As for the stat guru/assistant thing, I bring you back to the Moneyball A’s -- stat consultants make ludicrously small amounts of money when compared to overpaid veterans. A good consultant is cost-effective, and there’s no getting around that. Facilities and accommodations are both perks that come with having a billionaire owner (both of our favorite teams have both), but there’s little proof that a Blu-Ray player and XBOX in a locker can truly help to shift the balance of power.

I think market size is a factor in the way things work, but not the impetus. The Cavaliers were accused of bullying other franchises when they bought back Big Z and thus essentially traded nobody for Antawn Jamison. Their willingness to take on Mo Williams’ contract and Joe Smith’s desire to re-join the team meant that Mo was traded straight-up for Damon Jones. Again, this happened in Cleveland. The greatest post-Russell dynasty played in the same city as a baseball team that hasn’t won championship in a century.

To your last point, building a winning team in the NBA is hard. Other than Phoenix, only one team achieved a winning record without a player (or players) they acquired on draft day at the helm. Guess who that outlier team was? The Charlotte Bobcats.

RM: As I mentioned, the point isn’t to “fix” anything. It’s for documents like the CBA to do what they can to make things as competitively equitable as possible for teams that aren’t in those massive markets. No one said the answer has to be -- or even should be -- a modification of the cap. A creatively altered revenue sharing program could be the answer, or maybe something even better.

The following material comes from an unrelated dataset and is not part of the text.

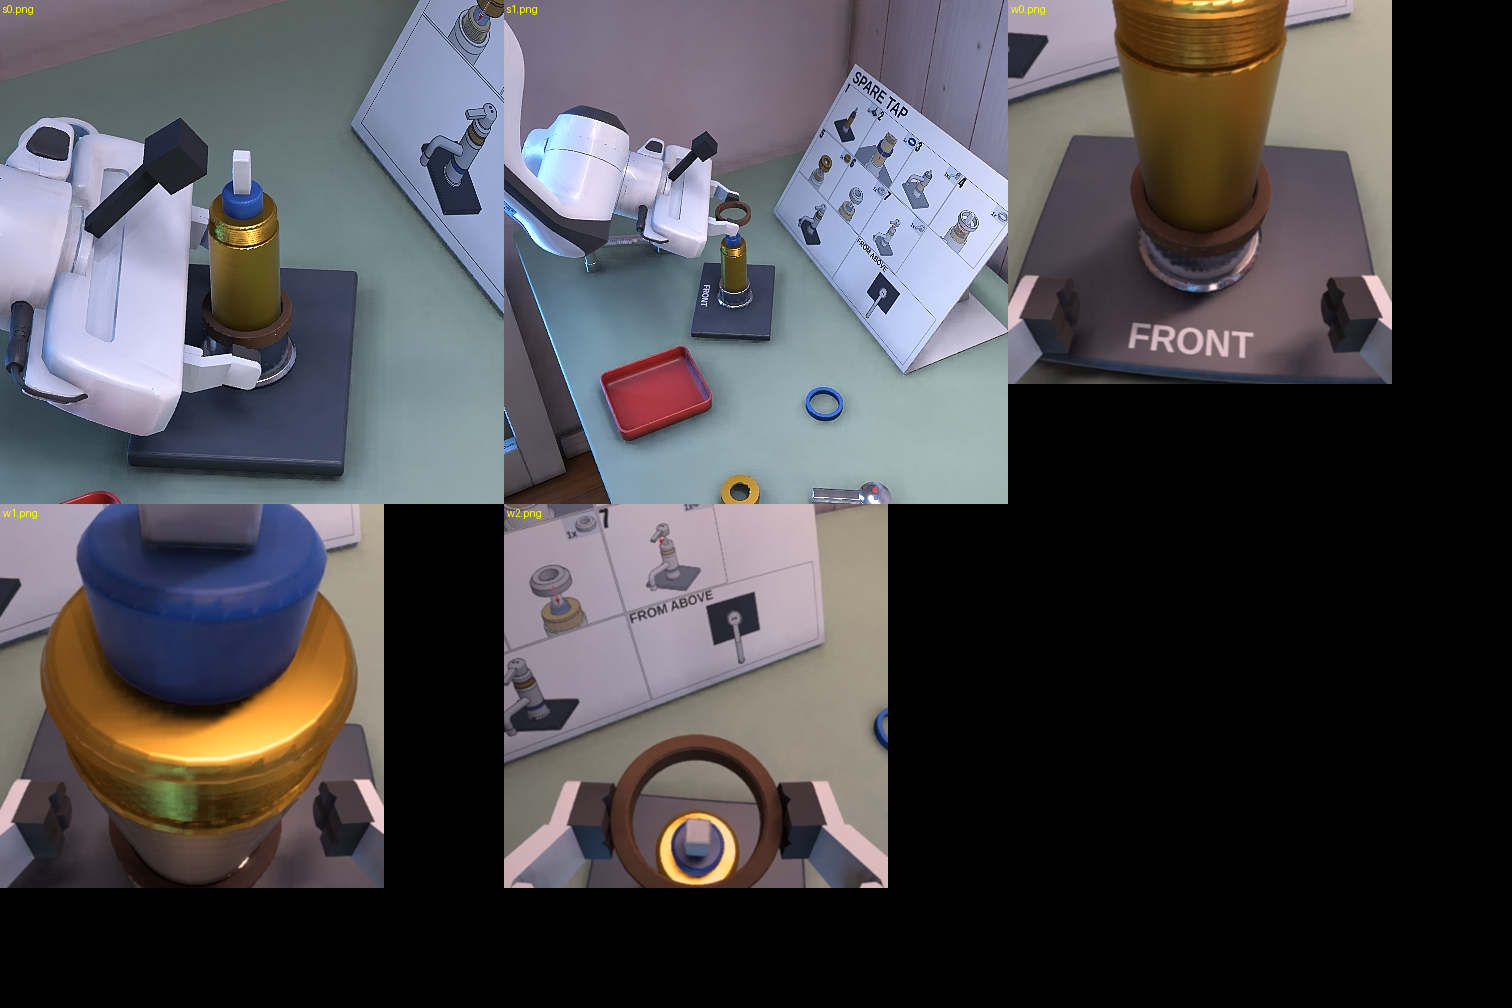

You can’t control for poor management or market attractiveness. I get that. What you can do is make it so owners in small markets worry a bit less about the team’s finances, and a bit more about being competitive long-term.

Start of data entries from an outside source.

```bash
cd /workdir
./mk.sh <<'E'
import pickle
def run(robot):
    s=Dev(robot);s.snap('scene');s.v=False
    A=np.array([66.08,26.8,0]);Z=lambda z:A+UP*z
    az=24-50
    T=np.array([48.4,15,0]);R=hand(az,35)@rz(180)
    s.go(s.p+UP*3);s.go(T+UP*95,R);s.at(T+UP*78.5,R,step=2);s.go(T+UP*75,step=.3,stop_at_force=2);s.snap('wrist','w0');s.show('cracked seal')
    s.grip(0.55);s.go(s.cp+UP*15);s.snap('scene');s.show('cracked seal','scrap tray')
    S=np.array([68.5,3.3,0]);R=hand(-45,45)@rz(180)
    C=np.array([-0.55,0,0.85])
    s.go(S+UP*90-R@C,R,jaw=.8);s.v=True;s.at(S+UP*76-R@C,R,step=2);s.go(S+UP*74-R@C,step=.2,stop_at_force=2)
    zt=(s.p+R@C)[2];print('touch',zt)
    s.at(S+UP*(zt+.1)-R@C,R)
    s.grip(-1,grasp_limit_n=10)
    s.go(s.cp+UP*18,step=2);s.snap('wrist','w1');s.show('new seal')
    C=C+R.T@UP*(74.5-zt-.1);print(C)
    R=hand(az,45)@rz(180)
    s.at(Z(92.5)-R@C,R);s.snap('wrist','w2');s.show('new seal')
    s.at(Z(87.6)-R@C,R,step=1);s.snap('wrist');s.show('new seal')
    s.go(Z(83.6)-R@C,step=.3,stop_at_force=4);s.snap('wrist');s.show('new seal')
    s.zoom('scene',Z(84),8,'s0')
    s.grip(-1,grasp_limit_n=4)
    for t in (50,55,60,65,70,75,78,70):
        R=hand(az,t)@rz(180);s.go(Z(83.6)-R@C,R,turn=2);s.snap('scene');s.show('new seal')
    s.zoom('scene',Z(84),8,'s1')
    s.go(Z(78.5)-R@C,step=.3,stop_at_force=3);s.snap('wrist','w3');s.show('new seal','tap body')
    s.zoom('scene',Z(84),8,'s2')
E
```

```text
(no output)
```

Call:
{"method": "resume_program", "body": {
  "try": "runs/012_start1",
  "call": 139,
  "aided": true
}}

A lesser discrepancy can also make it easier for ownership to fork over the cash for something with less obvious benefits; stat gurus may not pull in huge salaries relative to NBA players, but the full value of their contributions to a franchise isn’t exactly easy to define, either. Open-minded owners with cash flowing freely might not think twice about hiring a numbers guy, but if the team is cutting costs, dodging the luxury tax line like the plague, and really looking to turn a profit? The benefits are obscured by circumstance.

There isn’t any emotional grandstanding in my insistence that we consider the relevance of market size, so forgive me if that Raymond Felton bit was short on pathos. The point wasn’t that small market teams are drowning in woe, just that the natural order of the league has put them a half-step behind big city teams. In an effort to make things as fair as possible, why not at least try to compensate for those discrepancies? Sure, it’s possible for teams like the Spurs and the Cavs to overcome them, just as the Knicks and the Clippers have squandered their natural advantage. That doesn’t mean there isn’t room for improvement in the system, or that there’s reason enough to give up on controlling the market size variable.